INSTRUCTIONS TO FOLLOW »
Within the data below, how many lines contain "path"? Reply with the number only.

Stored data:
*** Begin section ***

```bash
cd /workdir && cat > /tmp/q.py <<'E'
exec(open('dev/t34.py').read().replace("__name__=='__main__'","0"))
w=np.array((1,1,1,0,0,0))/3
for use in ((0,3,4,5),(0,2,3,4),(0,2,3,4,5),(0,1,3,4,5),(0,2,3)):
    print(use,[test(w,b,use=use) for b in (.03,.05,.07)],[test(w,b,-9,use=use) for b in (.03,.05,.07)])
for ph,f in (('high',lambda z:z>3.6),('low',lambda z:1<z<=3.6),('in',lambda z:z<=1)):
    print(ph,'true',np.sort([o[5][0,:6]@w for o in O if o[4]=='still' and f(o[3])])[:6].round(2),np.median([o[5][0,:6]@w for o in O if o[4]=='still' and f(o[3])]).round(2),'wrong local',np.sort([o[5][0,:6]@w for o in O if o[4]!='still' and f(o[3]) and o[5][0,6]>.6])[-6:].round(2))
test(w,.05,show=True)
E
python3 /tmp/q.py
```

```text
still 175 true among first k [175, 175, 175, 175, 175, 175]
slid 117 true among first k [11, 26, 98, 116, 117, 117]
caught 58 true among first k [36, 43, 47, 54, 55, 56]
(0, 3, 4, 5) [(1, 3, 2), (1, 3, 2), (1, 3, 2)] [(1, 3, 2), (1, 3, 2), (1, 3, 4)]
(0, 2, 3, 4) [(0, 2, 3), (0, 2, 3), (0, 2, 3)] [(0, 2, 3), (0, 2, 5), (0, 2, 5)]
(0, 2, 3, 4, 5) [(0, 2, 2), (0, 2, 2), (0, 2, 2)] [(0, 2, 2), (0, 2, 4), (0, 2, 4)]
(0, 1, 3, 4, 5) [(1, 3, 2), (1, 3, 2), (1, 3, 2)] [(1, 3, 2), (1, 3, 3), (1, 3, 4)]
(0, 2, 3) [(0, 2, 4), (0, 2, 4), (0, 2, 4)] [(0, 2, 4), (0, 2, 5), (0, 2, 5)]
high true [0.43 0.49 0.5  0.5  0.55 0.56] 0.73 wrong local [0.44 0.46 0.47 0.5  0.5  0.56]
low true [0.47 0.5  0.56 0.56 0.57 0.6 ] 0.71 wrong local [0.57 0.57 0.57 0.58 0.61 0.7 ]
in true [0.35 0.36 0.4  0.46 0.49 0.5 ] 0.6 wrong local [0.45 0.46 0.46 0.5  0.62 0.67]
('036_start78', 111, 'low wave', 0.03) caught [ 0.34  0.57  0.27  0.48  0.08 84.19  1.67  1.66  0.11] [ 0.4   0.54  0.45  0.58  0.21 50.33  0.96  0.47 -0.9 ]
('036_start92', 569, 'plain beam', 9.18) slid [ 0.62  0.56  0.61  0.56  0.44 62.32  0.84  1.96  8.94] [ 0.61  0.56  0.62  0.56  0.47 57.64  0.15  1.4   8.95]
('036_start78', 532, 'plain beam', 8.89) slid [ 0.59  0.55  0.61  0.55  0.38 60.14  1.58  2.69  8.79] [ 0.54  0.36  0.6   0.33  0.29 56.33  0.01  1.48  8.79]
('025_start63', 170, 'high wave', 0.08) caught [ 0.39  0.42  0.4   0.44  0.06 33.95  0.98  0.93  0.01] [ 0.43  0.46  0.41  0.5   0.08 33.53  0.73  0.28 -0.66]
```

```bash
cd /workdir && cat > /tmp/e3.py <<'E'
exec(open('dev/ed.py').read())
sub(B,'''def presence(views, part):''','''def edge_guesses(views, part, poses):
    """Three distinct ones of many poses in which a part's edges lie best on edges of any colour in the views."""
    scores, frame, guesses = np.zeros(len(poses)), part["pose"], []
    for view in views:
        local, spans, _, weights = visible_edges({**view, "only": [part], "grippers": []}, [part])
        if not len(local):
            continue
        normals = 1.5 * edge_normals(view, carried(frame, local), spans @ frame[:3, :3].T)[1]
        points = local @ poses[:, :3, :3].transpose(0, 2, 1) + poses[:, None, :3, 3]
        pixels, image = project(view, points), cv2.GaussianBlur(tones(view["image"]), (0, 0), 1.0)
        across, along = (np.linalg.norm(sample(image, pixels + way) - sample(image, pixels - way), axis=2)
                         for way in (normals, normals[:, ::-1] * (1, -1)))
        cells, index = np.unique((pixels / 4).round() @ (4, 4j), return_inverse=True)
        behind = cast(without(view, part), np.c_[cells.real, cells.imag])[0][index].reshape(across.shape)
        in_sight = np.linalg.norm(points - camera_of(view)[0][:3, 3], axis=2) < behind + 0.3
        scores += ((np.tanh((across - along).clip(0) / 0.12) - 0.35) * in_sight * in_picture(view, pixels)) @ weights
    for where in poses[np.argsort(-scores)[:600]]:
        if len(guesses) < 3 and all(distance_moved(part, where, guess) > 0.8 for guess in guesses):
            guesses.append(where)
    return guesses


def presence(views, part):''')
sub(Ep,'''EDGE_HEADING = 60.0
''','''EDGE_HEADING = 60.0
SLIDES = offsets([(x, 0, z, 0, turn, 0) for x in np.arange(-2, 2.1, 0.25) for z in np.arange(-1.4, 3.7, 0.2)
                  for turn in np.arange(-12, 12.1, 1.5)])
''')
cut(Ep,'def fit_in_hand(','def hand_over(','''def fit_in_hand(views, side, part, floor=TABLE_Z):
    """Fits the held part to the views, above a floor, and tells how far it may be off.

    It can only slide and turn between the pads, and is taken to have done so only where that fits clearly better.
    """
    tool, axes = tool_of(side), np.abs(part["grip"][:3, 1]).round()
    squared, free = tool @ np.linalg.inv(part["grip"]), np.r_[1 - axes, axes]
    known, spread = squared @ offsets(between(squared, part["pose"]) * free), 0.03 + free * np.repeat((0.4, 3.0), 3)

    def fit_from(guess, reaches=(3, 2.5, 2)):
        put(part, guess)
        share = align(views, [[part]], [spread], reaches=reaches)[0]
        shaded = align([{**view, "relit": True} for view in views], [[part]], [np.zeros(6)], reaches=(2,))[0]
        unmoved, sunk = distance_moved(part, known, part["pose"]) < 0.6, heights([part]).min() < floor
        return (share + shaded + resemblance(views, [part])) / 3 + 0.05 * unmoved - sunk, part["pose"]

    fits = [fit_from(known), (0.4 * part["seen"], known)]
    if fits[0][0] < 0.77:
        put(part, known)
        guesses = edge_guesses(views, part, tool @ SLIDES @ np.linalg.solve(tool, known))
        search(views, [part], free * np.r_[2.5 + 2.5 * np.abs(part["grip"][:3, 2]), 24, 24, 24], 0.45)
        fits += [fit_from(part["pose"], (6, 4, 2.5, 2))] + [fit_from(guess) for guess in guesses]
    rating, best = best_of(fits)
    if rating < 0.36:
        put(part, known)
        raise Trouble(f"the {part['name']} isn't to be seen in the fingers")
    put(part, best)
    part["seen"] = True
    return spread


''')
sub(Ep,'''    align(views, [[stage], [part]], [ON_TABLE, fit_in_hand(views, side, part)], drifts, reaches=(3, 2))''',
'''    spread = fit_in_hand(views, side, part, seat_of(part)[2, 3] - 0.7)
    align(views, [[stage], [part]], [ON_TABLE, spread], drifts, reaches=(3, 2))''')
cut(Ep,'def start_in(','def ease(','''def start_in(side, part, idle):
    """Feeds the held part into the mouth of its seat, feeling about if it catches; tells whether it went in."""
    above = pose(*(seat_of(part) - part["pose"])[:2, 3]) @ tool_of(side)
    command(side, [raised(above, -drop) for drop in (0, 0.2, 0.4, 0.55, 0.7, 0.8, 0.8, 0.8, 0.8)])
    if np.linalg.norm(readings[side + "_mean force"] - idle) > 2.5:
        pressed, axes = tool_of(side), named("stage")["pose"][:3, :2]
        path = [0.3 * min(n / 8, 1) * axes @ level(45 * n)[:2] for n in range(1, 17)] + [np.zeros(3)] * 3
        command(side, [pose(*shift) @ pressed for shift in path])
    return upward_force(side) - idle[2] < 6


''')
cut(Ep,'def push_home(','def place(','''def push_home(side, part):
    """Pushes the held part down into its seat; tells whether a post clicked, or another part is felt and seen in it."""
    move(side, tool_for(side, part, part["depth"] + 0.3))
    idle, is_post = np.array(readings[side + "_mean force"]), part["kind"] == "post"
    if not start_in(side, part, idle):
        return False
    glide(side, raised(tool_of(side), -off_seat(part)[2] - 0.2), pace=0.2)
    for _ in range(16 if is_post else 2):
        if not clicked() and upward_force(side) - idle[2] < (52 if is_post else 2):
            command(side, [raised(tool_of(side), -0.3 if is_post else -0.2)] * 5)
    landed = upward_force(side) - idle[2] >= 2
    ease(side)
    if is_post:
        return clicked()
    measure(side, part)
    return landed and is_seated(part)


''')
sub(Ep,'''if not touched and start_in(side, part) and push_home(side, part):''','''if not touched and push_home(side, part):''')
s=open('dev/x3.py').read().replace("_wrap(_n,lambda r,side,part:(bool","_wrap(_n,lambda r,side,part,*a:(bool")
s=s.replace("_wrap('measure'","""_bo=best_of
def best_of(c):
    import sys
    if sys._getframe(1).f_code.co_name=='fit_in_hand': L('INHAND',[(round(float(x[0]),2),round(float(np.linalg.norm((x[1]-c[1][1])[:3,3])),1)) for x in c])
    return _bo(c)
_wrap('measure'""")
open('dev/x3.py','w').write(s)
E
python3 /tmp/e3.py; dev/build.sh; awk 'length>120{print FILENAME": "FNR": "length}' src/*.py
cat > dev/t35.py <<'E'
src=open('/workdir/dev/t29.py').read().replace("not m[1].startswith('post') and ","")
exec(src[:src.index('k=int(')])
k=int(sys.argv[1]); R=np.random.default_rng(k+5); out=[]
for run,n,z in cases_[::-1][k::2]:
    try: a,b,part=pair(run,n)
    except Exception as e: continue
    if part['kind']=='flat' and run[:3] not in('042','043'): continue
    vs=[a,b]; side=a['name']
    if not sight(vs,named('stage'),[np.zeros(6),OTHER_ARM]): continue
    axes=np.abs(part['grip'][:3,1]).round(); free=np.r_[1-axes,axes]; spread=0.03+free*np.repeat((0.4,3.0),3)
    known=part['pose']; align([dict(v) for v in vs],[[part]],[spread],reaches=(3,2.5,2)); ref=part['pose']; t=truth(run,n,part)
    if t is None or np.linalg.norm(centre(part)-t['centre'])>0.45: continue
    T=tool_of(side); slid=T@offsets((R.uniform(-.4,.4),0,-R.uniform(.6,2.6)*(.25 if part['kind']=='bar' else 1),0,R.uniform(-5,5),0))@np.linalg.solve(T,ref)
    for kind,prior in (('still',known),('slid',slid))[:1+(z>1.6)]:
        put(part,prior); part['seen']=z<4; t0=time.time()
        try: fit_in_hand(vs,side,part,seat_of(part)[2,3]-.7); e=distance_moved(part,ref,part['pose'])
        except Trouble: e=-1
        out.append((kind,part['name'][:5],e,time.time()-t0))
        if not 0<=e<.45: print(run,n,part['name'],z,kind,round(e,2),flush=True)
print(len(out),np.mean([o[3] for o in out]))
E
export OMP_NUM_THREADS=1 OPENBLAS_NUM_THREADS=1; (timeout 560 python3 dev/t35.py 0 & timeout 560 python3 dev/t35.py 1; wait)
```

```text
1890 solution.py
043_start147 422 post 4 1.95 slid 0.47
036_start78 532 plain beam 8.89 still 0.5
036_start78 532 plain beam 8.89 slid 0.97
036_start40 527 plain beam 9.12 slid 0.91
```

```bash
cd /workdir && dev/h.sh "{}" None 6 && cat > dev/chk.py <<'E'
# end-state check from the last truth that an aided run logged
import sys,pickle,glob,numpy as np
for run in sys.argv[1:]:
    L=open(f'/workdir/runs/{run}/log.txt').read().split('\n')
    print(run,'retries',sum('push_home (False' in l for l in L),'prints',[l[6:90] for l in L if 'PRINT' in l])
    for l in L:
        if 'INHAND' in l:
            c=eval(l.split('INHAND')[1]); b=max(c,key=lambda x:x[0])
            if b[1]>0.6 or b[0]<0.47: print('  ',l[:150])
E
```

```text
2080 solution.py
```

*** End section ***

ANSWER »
2